Weighing the quality of big data for SDG monitoring

Big data has raised big expectations among data users. Some users believe that real time data is readily available in large volumes, while official statistics are sparse and reported with a significant time lag. Against a backdrop of arguments about big data, some leaders of international development agencies see cooperation with big multinational companies engaged in information and digital technology as a much more effective and straightforward solution for SDG data collection.

Data production from national statistical institutes that produce official statistics using traditional survey methodology is indeed time-consuming, costly and burdensome. Additionally, the data flows from national sources to international users pass through a complex and often confusing structure of reporting mechanisms. However, even with these challenges and shortfalls with official statistics, we must still ask if big data is ready to offer real alternatives to official statistics. This question is of particular importance when we look at the issue of data quality.

I come from Nepal, a least developed country, where the number of Internet users is less than 20 per cent of the population. In India, our region's front runner in IT, only 30 per cent of the population uses the Internet. By contrast, in Austria, where I live and work, that figure is almost 85 per cent. Similar parallels could be presented in terms of the online registration of businesses, credit-card payments, Internet-shopping and other sources of big data applicable to industrial statistics. The amount of big data available in Austria is by no means comparable to that available in any least developed country. But Austria also has strong official statistics, which certainly influences whether or not big data sources should be used. The availability of big data on a wide scale generally occurs in countries with higher levels of capacity in official statistics (although no causal relationship is implied).) In many developing countries, limited access to and use of modern technology limits the scope and coverage of big data, and subsequently limits the statistical inference you can draw from it.
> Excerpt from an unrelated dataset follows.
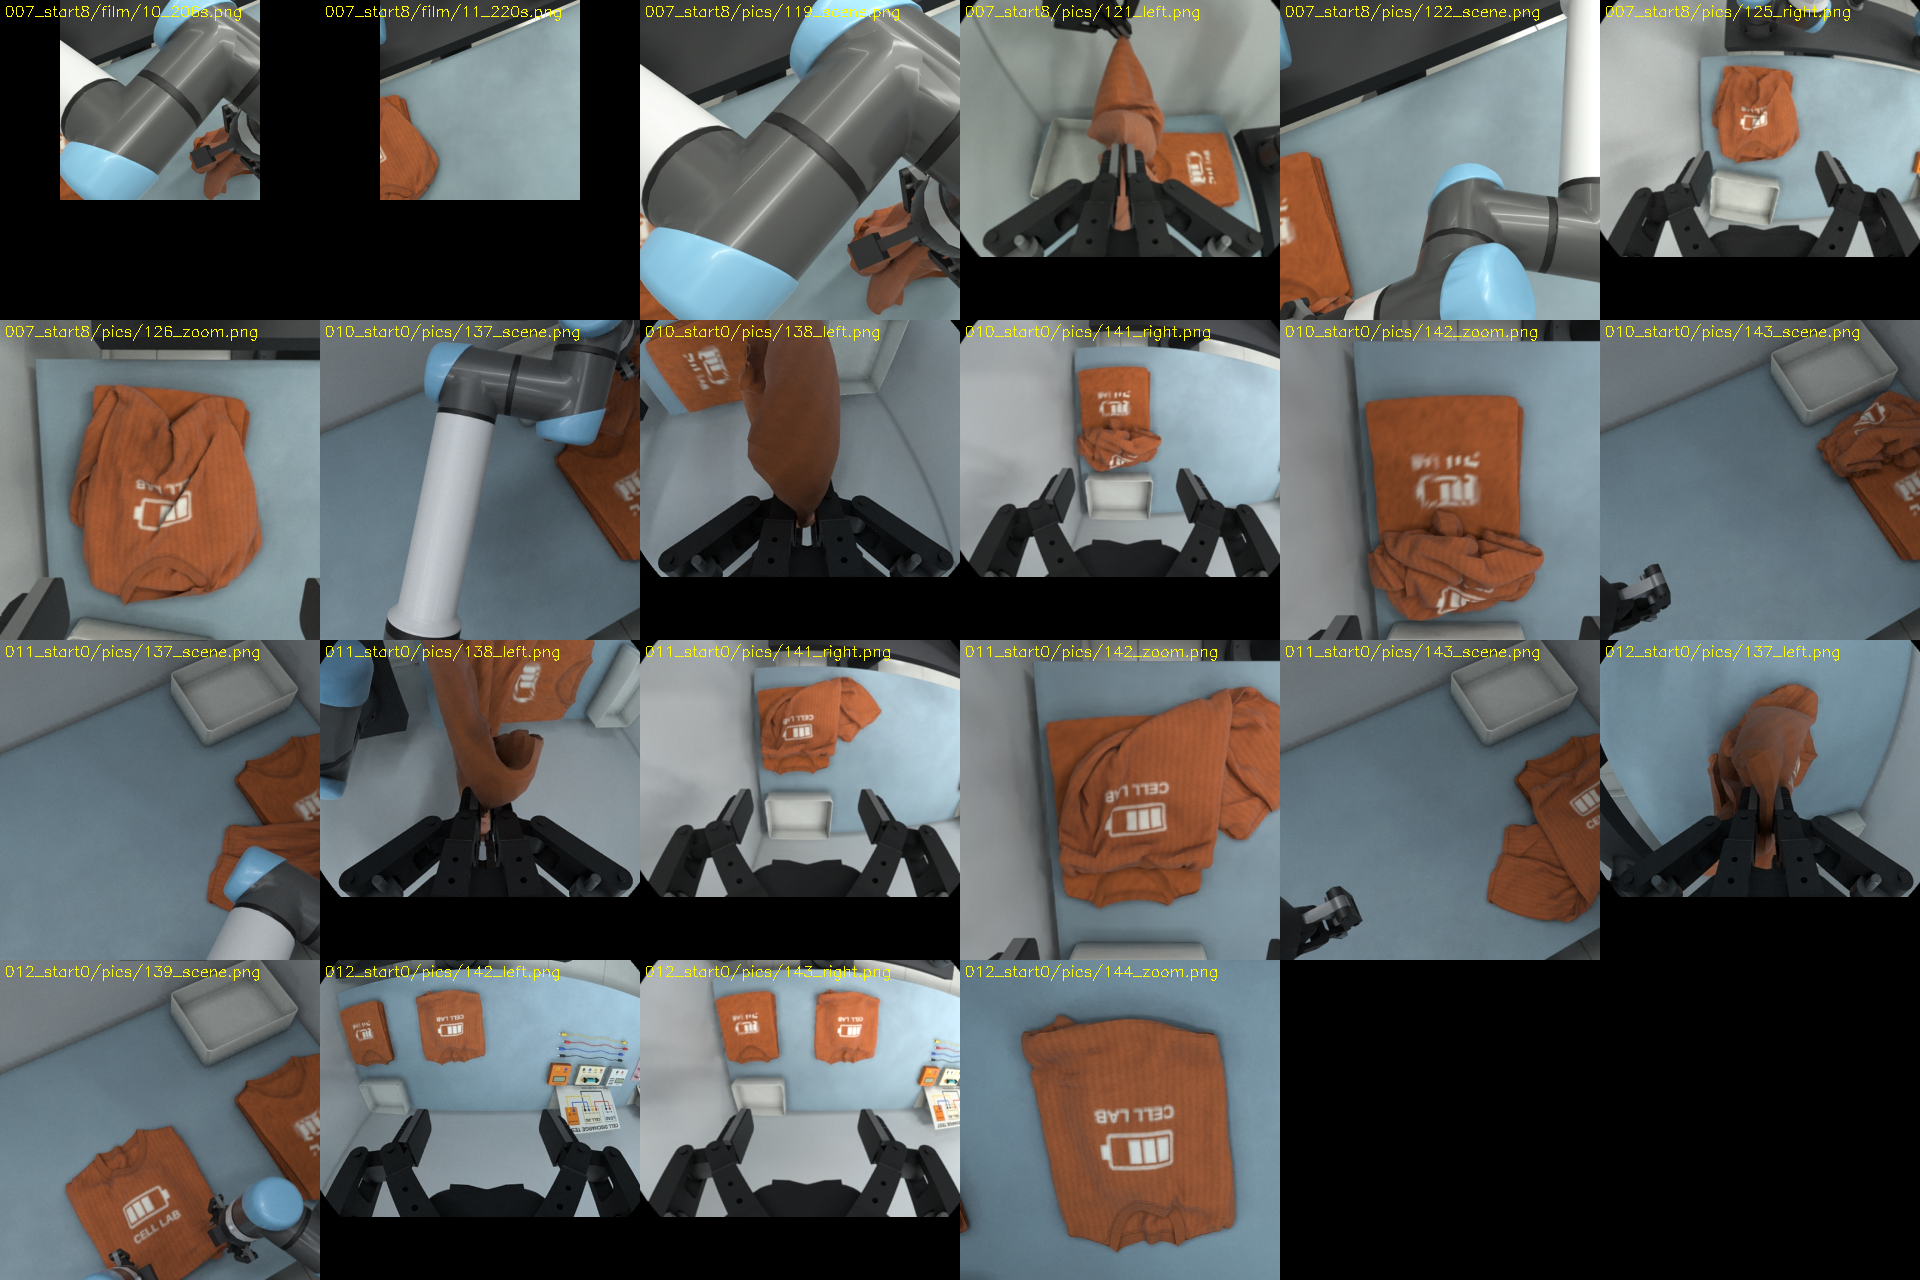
Applicability of big data is not the same across the fields of statistics capturing different SDG indicators. There are good practices of using big data in health, tourism, transportation and communications statistics. However, more than 90 per cent of big data is unstructured data that includes, text, images, audio-video clips, etc. Even after a highly sophisticated transformation, such data can yield few meaningful statistics. SDG monitoring requires highly disaggregated data to capture inequality and social inclusiveness in relation to a specific social stratum of a region or even a community. Thus, it would not be wise to generalize about the possibility of using big data for the monitoring of every development goal.

How good is the big data about which so much noise about their usefulness for SDG monitoring has been made? Let us assume that big data sources are much better in terms of timeliness and cost (although this is not yet proven to be true), but there are other attributes we are looking for in SDG data. In this context, I would emphasize the following:

  1. Accuracy -- First and foremost, we need to provide an accurate measure of the indicators to show the progress of nations towards achieving sustainable development. This requires accurate benchmark information for the reference year (2015) to measure change over time. There are many examples of estimating the growth from big data, but few for creating benchmark statistics.
  1. Coherence -- SDG indicators comprise a wide range of statistics that serve the single purpose of measuring sustainable development. We have to ensure that data compiled from different sources are not contradicting each other. For example, the sex ratio calculated from Facebook or other social media network user data cannot be accepted if it contradicts the estimates of a national demographic survey.
  1. Comparability -- Data obtained with internationally recognized statistical standards and methodological recommendations are conceptually compatible. Big data is in itself not compatible with any standard. Huge efforts are required to transform big data to meet the requirements of international comparability, which, in turn, would diminish the advantages big data may have of timeliness and cost effectiveness.
  1. Accountability -- Monitoring the SDGs is a nationally owned process and national statistics offices are accountable for the SDG data that they report. If an international agency derives information based on data from foreign-owned company-- irrespective of the level of technical sophistication used in data transformation — no national institution will accept responsibility for any misreported facts. Therefore, such data would not be fit for the purpose of SDG monitoring.

I strongly believe that we should embrace the opportunities offered by big data and make the best use of it, and I am looking forward to the many sessions and discussions that will take place at the UN World Data Forum 2018 on how to integrate big data into official statistics. In fact, we are already using big data as a complementary source in different fields. However, it would be premature to suggest that big data has already emerged as a better solution to meet the entire data requirements for SDG monitoring. I prefer to take a realistic approach.

Shyam Upadhyaya, is Chief Statistician for UNIDO. He started his career with the Central Bureau of Statistics of Nepal, and has worked as an international consultant on capacity building projects for NSOs. He was actively involved in the work of the IAEG-SDG in preparing the SDG indicator framework.